As the novel progresses, it seems very clear that Bowyer would be steady and kind. He expresses his respect for Eliza and his fondness for her. It’s also clear that he doesn’t really know her nor listen to her. He is surprised at her jollyness when in jolly company, finding her smiling and mild flirting to be unseemly. Although Eliza’s friends and family all like him, and he isn’t a terrible person, I really grew to dislike him for his arrogance and smugness.
Sandford on the other hand is a cad of the Lovelace school. He is looking around for a quick shag or a rich fortune but Eliza is too careful for the first and too poor for the second. However, as the book goes on, it does seem like he loves her, or at the very least thinks he loves her despite not listening to her. Although I couldn’t like him, he at least had passion for Eliza, and if it wasn’t for the need for money, he could have grown a decent man.
And this for me is what made the first half of the book such entertaining reading. Eliza has a simply crap choice. The book is called ‘The Coquette’ and as much as she scolds herself for her coquettish tendencies she never actually seems to have any. Eliza is a pretty straight shooter, she tells both men that she wants a time away from relationships and that she just wants to laugh and have fun for a bit before settling down - but neither man listens to her. It’s so frustrating. Bowyer is not prepared to wait for her or join in with the fun, and Sandford is always trying to dive into her genitals. 
The first half, with letters from Eliza, Bowyer and Sandford to their respective friends is enormously entertaining. Webster-Foster is very good at retelling the same events from different perspectives in ways that are both interesting and revealing. She also does a brilliant job of showing Eliza’s innate reasonableness and how grossly all of her intentions are misunderstood and misrepresented by the two dense men in her life.
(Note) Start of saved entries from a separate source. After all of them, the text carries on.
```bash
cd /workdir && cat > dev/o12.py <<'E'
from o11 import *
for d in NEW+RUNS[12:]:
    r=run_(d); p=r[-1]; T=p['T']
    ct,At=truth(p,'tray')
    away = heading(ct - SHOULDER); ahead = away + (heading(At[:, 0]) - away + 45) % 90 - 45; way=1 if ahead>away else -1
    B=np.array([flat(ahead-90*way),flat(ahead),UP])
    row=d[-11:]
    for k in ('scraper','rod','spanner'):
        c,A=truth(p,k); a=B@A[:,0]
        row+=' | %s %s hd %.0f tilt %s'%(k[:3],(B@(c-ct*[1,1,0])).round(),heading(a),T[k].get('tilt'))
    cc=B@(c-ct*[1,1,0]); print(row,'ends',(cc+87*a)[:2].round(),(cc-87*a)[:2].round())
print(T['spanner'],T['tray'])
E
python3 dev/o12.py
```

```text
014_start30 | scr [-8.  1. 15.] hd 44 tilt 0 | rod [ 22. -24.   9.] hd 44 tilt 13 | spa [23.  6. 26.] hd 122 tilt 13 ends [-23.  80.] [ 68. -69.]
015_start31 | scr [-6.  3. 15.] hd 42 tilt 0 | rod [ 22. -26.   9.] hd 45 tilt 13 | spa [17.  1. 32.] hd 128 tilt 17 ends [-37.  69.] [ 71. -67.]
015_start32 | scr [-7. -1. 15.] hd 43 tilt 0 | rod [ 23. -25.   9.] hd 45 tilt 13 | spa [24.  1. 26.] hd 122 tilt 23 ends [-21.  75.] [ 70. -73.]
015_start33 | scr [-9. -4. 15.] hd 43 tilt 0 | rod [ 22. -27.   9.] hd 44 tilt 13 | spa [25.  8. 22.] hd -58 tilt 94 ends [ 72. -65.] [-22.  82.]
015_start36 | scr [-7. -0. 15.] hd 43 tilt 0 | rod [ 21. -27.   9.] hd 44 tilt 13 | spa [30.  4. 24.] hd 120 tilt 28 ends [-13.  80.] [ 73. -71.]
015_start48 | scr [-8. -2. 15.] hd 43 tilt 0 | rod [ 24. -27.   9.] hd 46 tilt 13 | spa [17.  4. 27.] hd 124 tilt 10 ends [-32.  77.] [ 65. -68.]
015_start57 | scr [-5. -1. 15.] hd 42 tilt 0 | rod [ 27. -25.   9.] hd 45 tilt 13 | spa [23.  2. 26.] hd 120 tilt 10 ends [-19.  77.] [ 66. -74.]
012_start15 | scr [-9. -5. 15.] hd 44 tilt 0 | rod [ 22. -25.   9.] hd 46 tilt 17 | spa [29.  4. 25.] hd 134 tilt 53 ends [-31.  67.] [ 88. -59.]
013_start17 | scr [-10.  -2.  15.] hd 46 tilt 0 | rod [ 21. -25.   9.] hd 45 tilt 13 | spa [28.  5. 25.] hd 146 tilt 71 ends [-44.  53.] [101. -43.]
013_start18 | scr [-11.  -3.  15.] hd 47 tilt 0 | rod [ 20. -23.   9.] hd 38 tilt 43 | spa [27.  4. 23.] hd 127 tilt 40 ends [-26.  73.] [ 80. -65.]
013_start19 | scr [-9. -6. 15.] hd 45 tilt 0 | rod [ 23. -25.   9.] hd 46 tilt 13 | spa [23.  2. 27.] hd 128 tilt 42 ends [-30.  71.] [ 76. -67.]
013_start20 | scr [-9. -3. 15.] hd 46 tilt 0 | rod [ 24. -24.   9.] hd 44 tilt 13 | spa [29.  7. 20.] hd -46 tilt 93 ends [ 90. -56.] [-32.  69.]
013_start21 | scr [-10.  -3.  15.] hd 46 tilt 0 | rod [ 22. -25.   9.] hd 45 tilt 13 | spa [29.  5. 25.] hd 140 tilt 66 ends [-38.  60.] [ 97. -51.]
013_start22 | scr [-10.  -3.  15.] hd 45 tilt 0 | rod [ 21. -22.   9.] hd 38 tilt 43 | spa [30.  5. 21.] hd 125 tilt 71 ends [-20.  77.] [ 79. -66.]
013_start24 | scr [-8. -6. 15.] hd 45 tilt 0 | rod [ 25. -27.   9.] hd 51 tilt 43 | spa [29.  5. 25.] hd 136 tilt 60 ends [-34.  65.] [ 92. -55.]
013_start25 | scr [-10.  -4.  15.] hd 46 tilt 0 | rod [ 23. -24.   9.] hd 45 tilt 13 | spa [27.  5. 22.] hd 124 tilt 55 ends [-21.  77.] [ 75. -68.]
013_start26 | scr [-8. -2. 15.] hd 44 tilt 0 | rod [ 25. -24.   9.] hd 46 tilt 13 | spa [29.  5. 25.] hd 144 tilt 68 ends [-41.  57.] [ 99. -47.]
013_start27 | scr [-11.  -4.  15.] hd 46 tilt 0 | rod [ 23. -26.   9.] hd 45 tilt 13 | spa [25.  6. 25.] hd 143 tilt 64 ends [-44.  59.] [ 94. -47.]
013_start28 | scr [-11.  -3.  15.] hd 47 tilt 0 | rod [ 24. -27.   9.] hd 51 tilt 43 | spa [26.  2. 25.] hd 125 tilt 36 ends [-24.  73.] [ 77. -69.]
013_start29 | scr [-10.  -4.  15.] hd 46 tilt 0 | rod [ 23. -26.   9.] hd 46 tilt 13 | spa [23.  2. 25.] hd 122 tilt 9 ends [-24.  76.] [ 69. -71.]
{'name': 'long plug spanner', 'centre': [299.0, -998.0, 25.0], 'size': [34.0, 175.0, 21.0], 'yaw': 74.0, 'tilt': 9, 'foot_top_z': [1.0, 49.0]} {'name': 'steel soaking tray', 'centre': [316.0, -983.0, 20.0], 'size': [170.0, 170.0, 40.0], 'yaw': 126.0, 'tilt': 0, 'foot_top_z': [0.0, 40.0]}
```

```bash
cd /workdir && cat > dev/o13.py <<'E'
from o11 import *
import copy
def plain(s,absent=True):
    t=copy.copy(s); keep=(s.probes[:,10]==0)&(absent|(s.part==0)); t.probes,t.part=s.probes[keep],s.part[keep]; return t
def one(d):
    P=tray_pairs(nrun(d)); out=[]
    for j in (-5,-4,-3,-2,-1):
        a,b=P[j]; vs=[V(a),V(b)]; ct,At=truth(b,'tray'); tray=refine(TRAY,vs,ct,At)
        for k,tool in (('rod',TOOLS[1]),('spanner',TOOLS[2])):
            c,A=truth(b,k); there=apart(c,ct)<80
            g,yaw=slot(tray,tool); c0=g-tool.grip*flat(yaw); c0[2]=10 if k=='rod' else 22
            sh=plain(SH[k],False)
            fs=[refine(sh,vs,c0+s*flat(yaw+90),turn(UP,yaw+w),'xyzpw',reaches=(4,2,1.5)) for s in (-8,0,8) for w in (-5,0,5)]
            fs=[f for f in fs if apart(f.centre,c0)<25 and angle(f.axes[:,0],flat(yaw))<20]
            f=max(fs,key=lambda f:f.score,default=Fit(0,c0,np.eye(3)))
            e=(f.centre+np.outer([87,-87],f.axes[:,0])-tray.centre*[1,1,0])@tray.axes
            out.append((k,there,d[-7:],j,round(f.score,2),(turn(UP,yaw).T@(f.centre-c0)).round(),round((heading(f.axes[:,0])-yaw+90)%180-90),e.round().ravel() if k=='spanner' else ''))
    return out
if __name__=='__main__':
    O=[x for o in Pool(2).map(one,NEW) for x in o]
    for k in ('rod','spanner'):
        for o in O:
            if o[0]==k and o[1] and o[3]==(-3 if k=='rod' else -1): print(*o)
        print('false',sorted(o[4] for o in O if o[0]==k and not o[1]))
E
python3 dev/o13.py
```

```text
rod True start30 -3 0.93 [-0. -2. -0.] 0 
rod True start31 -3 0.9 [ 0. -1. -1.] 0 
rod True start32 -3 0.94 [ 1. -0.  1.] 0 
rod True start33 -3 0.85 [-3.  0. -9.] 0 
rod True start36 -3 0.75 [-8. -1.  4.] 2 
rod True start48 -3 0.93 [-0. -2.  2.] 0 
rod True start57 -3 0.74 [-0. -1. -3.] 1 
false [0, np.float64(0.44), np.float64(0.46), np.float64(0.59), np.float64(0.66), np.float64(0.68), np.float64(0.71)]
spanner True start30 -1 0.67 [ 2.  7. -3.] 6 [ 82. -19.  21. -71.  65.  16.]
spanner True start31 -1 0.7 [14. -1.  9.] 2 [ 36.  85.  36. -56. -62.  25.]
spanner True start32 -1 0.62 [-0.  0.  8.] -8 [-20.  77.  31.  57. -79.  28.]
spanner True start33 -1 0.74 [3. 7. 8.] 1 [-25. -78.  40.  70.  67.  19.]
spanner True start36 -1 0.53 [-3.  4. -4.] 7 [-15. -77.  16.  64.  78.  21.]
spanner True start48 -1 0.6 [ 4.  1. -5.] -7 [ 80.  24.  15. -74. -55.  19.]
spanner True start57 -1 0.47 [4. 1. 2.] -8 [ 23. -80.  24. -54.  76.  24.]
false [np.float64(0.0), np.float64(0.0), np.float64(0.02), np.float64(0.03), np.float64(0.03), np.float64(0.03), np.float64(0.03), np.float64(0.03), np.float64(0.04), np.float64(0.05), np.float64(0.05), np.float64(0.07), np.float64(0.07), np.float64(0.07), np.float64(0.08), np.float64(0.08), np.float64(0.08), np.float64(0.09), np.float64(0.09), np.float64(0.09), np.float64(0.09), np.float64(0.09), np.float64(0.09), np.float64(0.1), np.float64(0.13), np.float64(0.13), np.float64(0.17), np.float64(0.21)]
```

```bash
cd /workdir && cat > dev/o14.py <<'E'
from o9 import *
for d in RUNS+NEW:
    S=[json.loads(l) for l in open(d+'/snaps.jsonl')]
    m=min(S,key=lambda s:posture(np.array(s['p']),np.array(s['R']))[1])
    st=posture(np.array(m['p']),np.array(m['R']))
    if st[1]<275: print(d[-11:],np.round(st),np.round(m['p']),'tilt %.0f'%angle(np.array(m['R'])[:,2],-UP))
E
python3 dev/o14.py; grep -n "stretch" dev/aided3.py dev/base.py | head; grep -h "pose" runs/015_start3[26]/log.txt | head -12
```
In the second half, Bowyer goes off with disgust at her enjoying Sandford’s company and Sandford gets married to a decent, pleasant and rich woman who he feels very sorry for cheating on. It is revealed that Eliza has run away, pregnant with Sandford’s baby and she dies after giving birth to a stillborn child as the real woman did.
The second half doesn’t work as well. Eliza spends the last third of the book in abject fits of melancholy and the tone of the book starts to turn and blame her for her misfortunes. Also, the Eliza of the first half of the book was fun-loving but sensible and the transition into someone who would get pregnant with Sandford’s baby behind his new wife’s back is simply not shown.
That said, this is an engaging book which presents a really interesting character in Eliza, who is a free-spirit that nobody listens to or takes all that seriously who rubs against and finally is destroyed by the rigidness of her society.
Also - it contains the Holy Grail of Epistolary fiction, a letter that actually reads like a letter someone might send someone else and for that, it’s worth a few hours of anyone’s time.